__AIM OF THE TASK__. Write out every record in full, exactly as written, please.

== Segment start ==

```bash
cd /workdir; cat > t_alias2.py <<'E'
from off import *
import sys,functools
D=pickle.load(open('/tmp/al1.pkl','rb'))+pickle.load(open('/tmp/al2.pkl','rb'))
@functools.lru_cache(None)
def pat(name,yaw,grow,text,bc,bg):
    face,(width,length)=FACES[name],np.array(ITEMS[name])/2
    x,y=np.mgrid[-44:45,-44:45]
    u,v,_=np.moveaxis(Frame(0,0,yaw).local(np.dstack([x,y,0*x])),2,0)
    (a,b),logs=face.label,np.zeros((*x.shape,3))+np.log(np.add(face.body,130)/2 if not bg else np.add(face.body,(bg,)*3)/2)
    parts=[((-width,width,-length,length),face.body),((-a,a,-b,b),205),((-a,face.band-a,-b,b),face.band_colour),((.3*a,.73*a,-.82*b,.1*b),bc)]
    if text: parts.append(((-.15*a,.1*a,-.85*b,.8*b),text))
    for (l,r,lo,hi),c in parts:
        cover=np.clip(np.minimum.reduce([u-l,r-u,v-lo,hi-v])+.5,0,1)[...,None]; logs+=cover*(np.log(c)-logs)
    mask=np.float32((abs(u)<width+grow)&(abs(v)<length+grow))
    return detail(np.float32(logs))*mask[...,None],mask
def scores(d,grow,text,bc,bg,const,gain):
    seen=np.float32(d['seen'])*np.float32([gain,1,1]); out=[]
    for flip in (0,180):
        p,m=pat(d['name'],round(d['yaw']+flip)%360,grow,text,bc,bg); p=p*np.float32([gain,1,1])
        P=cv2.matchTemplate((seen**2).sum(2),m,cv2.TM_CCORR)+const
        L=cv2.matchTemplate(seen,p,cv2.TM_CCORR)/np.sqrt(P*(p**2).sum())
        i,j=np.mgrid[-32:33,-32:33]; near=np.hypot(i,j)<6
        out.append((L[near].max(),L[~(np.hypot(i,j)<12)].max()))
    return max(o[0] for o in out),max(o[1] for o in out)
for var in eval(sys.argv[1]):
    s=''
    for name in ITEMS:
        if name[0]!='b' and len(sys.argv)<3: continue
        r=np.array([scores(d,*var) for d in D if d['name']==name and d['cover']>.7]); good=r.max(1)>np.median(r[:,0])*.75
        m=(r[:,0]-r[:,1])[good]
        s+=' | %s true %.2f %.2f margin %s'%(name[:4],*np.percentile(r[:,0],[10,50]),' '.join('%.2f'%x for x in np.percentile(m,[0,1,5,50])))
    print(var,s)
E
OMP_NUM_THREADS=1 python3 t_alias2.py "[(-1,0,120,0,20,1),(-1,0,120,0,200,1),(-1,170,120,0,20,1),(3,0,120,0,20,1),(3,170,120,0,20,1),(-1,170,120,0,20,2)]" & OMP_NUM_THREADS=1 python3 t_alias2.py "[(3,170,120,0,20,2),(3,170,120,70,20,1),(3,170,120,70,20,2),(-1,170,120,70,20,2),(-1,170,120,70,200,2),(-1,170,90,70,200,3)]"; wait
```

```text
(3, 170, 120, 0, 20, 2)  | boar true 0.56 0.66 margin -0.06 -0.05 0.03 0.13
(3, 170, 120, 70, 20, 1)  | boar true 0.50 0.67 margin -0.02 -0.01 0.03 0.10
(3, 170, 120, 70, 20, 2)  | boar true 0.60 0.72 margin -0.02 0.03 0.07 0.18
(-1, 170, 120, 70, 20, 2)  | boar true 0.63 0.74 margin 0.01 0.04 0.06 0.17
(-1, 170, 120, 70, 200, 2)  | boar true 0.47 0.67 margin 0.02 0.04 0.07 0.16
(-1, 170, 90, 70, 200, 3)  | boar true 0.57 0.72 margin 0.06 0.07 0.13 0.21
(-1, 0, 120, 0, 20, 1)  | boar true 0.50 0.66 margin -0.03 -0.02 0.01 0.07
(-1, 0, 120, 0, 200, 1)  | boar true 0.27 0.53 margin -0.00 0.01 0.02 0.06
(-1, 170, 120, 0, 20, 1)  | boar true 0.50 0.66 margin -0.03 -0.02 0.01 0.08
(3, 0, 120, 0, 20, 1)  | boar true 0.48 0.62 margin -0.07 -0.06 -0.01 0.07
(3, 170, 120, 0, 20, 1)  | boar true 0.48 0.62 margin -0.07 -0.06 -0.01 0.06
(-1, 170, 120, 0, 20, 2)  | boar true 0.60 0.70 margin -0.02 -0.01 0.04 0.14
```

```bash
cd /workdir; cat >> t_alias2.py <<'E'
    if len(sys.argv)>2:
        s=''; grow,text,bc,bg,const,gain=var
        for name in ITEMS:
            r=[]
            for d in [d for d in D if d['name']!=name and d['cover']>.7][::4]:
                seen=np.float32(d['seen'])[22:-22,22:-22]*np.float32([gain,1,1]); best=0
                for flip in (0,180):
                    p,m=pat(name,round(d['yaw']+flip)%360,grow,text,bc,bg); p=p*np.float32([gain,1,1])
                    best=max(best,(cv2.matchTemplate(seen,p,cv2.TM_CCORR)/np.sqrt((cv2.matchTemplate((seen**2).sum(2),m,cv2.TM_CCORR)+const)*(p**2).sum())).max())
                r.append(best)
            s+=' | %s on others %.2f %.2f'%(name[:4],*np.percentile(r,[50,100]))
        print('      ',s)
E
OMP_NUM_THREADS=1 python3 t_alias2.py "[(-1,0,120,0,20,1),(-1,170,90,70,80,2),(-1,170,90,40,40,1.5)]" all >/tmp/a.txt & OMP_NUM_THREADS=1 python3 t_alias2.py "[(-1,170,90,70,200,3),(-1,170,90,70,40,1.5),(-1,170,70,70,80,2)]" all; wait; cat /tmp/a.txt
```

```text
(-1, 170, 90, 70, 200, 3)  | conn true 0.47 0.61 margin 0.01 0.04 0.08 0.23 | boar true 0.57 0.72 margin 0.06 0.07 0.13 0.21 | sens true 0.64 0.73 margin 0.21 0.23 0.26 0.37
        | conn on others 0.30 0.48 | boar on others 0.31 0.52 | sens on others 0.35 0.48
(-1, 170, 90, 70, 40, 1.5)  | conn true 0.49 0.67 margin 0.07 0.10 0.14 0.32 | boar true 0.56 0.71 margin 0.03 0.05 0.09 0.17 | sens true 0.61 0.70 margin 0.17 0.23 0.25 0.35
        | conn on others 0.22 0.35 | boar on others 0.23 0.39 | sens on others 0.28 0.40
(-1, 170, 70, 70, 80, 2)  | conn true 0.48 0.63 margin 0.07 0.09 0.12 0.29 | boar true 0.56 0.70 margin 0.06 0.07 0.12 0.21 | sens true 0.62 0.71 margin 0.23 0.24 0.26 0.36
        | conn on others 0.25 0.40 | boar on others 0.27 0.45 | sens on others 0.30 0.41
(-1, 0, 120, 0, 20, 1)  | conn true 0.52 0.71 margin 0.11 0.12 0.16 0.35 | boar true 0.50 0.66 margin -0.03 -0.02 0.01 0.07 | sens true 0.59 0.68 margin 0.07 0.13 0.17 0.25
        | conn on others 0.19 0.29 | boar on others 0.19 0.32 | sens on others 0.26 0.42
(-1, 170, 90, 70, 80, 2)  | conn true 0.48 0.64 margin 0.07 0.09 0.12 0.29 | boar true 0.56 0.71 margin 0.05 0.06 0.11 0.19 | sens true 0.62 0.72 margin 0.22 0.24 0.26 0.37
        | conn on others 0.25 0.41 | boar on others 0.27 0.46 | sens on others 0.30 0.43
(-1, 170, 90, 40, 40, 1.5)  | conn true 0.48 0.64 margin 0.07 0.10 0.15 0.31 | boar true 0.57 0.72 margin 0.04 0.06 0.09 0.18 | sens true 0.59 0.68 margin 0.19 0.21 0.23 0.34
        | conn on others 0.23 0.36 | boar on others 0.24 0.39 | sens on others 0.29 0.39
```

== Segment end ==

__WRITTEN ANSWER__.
```bash
cd /workdir; cat > t_alias2.py <<'E'
from off import *
import sys,functools
D=pickle.load(open('/tmp/al1.pkl','rb'))+pickle.load(open('/tmp/al2.pkl','rb'))
@functools.lru_cache(None)
def pat(name,yaw,grow,text,bc,bg):
    face,(width,length)=FACES[name],np.array(ITEMS[name])/2
    x,y=np.mgrid[-44:45,-44:45]
    u,v,_=np.moveaxis(Frame(0,0,yaw).local(np.dstack([x,y,0*x])),2,0)
    (a,b),logs=face.label,np.zeros((*x.shape,3))+np.log(np.add(face.body,130)/2 if not bg else np.add(face.body,(bg,)*3)/2)
    parts=[((-width,width,-length,length),face.body),((-a,a,-b,b),205),((-a,face.band-a,-b,b),face.band_colour),((.3*a,.73*a,-.82*b,.1*b),bc)]
    if text: parts.append(((-.15*a,.1*a,-.85*b,.8*b),text))
    for (l,r,lo,hi),c in parts:
        cover=np.clip(np.minimum.reduce([u-l,r-u,v-lo,hi-v])+.5,0,1)[...,None]; logs+=cover*(np.log(c)-logs)
    mask=np.float32((abs(u)<width+grow)&(abs(v)<length+grow))
    return detail(np.float32(logs))*mask[...,None],mask
def scores(d,grow,text,bc,bg,const,gain):
    seen=np.float32(d['seen'])*np.float32([gain,1,1]); out=[]
    for flip in (0,180):
        p,m=pat(d['name'],round(d['yaw']+flip)%360,grow,text,bc,bg); p=p*np.float32([gain,1,1])
        P=cv2.matchTemplate((seen**2).sum(2),m,cv2.TM_CCORR)+const
        L=cv2.matchTemplate(seen,p,cv2.TM_CCORR)/np.sqrt(P*(p**2).sum())
        i,j=np.mgrid[-32:33,-32:33]; near=np.hypot(i,j)<6
        out.append((L[near].max(),L[~(np.hypot(i,j)<12)].max()))
    return max(o[0] for o in out),max(o[1] for o in out)
for var in eval(sys.argv[1]):
    s=''
    for name in ITEMS:
        if name[0]!='b' and len(sys.argv)<3: continue
        r=np.array([scores(d,*var) for d in D if d['name']==name and d['cover']>.7]); good=r.max(1)>np.median(r[:,0])*.75
        m=(r[:,0]-r[:,1])[good]
        s+=' | %s true %.2f %.2f margin %s'%(name[:4],*np.percentile(r[:,0],[10,50]),' '.join('%.2f'%x for x in np.percentile(m,[0,1,5,50])))
    print(var,s)
E
OMP_NUM_THREADS=1 python3 t_alias2.py "[(-1,0,120,0,20,1),(-1,0,120,0,200,1),(-1,170,120,0,20,1),(3,0,120,0,20,1),(3,170,120,0,20,1),(-1,170,120,0,20,2)]" & OMP_NUM_THREADS=1 python3 t_alias2.py "[(3,170,120,0,20,2),(3,170,120,70,20,1),(3,170,120,70,20,2),(-1,170,120,70,20,2),(-1,170,120,70,200,2),(-1,170,90,70,200,3)]"; wait
```

```text
(3, 170, 120, 0, 20, 2)  | boar true 0.56 0.66 margin -0.06 -0.05 0.03 0.13
(3, 170, 120, 70, 20, 1)  | boar true 0.50 0.67 margin -0.02 -0.01 0.03 0.10
(3, 170, 120, 70, 20, 2)  | boar true 0.60 0.72 margin -0.02 0.03 0.07 0.18
(-1, 170, 120, 70, 20, 2)  | boar true 0.63 0.74 margin 0.01 0.04 0.06 0.17
(-1, 170, 120, 70, 200, 2)  | boar true 0.47 0.67 margin 0.02 0.04 0.07 0.16
(-1, 170, 90, 70, 200, 3)  | boar true 0.57 0.72 margin 0.06 0.07 0.13 0.21
(-1, 0, 120, 0, 20, 1)  | boar true 0.50 0.66 margin -0.03 -0.02 0.01 0.07
(-1, 0, 120, 0, 200, 1)  | boar true 0.27 0.53 margin -0.00 0.01 0.02 0.06
(-1, 170, 120, 0, 20, 1)  | boar true 0.50 0.66 margin -0.03 -0.02 0.01 0.08
(3, 0, 120, 0, 20, 1)  | boar true 0.48 0.62 margin -0.07 -0.06 -0.01 0.07
(3, 170, 120, 0, 20, 1)  | boar true 0.48 0.62 margin -0.07 -0.06 -0.01 0.06
(-1, 170, 120, 0, 20, 2)  | boar true 0.60 0.70 margin -0.02 -0.01 0.04 0.14
```

```bash
cd /workdir; cat >> t_alias2.py <<'E'
    if len(sys.argv)>2:
        s=''; grow,text,bc,bg,const,gain=var
        for name in ITEMS:
            r=[]
            for d in [d for d in D if d['name']!=name and d['cover']>.7][::4]:
                seen=np.float32(d['seen'])[22:-22,22:-22]*np.float32([gain,1,1]); best=0
                for flip in (0,180):
                    p,m=pat(name,round(d['yaw']+flip)%360,grow,text,bc,bg); p=p*np.float32([gain,1,1])
                    best=max(best,(cv2.matchTemplate(seen,p,cv2.TM_CCORR)/np.sqrt((cv2.matchTemplate((seen**2).sum(2),m,cv2.TM_CCORR)+const)*(p**2).sum())).max())
                r.append(best)
            s+=' | %s on others %.2f %.2f'%(name[:4],*np.percentile(r,[50,100]))
        print('      ',s)
E
OMP_NUM_THREADS=1 python3 t_alias2.py "[(-1,0,120,0,20,1),(-1,170,90,70,80,2),(-1,170,90,40,40,1.5)]" all >/tmp/a.txt & OMP_NUM_THREADS=1 python3 t_alias2.py "[(-1,170,90,70,200,3),(-1,170,90,70,40,1.5),(-1,170,70,70,80,2)]" all; wait; cat /tmp/a.txt
```

```text
(-1, 170, 90, 70, 200, 3)  | conn true 0.47 0.61 margin 0.01 0.04 0.08 0.23 | boar true 0.57 0.72 margin 0.06 0.07 0.13 0.21 | sens true 0.64 0.73 margin 0.21 0.23 0.26 0.37
        | conn on others 0.30 0.48 | boar on others 0.31 0.52 | sens on others 0.35 0.48
(-1, 170, 90, 70, 40, 1.5)  | conn true 0.49 0.67 margin 0.07 0.10 0.14 0.32 | boar true 0.56 0.71 margin 0.03 0.05 0.09 0.17 | sens true 0.61 0.70 margin 0.17 0.23 0.25 0.35
        | conn on others 0.22 0.35 | boar on others 0.23 0.39 | sens on others 0.28 0.40
(-1, 170, 70, 70, 80, 2)  | conn true 0.48 0.63 margin 0.07 0.09 0.12 0.29 | boar true 0.56 0.70 margin 0.06 0.07 0.12 0.21 | sens true 0.62 0.71 margin 0.23 0.24 0.26 0.36
        | conn on others 0.25 0.40 | boar on others 0.27 0.45 | sens on others 0.30 0.41
(-1, 0, 120, 0, 20, 1)  | conn true 0.52 0.71 margin 0.11 0.12 0.16 0.35 | boar true 0.50 0.66 margin -0.03 -0.02 0.01 0.07 | sens true 0.59 0.68 margin 0.07 0.13 0.17 0.25
        | conn on others 0.19 0.29 | boar on others 0.19 0.32 | sens on others 0.26 0.42
(-1, 170, 90, 70, 80, 2)  | conn true 0.48 0.64 margin 0.07 0.09 0.12 0.29 | boar true 0.56 0.71 margin 0.05 0.06 0.11 0.19 | sens true 0.62 0.72 margin 0.22 0.24 0.26 0.37
        | conn on others 0.25 0.41 | boar on others 0.27 0.46 | sens on others 0.30 0.43
(-1, 170, 90, 40, 40, 1.5)  | conn true 0.48 0.64 margin 0.07 0.10 0.15 0.31 | boar true 0.57 0.72 margin 0.04 0.06 0.09 0.18 | sens true 0.59 0.68 margin 0.19 0.21 0.23 0.34
        | conn on others 0.23 0.36 | boar on others 0.24 0.39 | sens on others 0.29 0.39
```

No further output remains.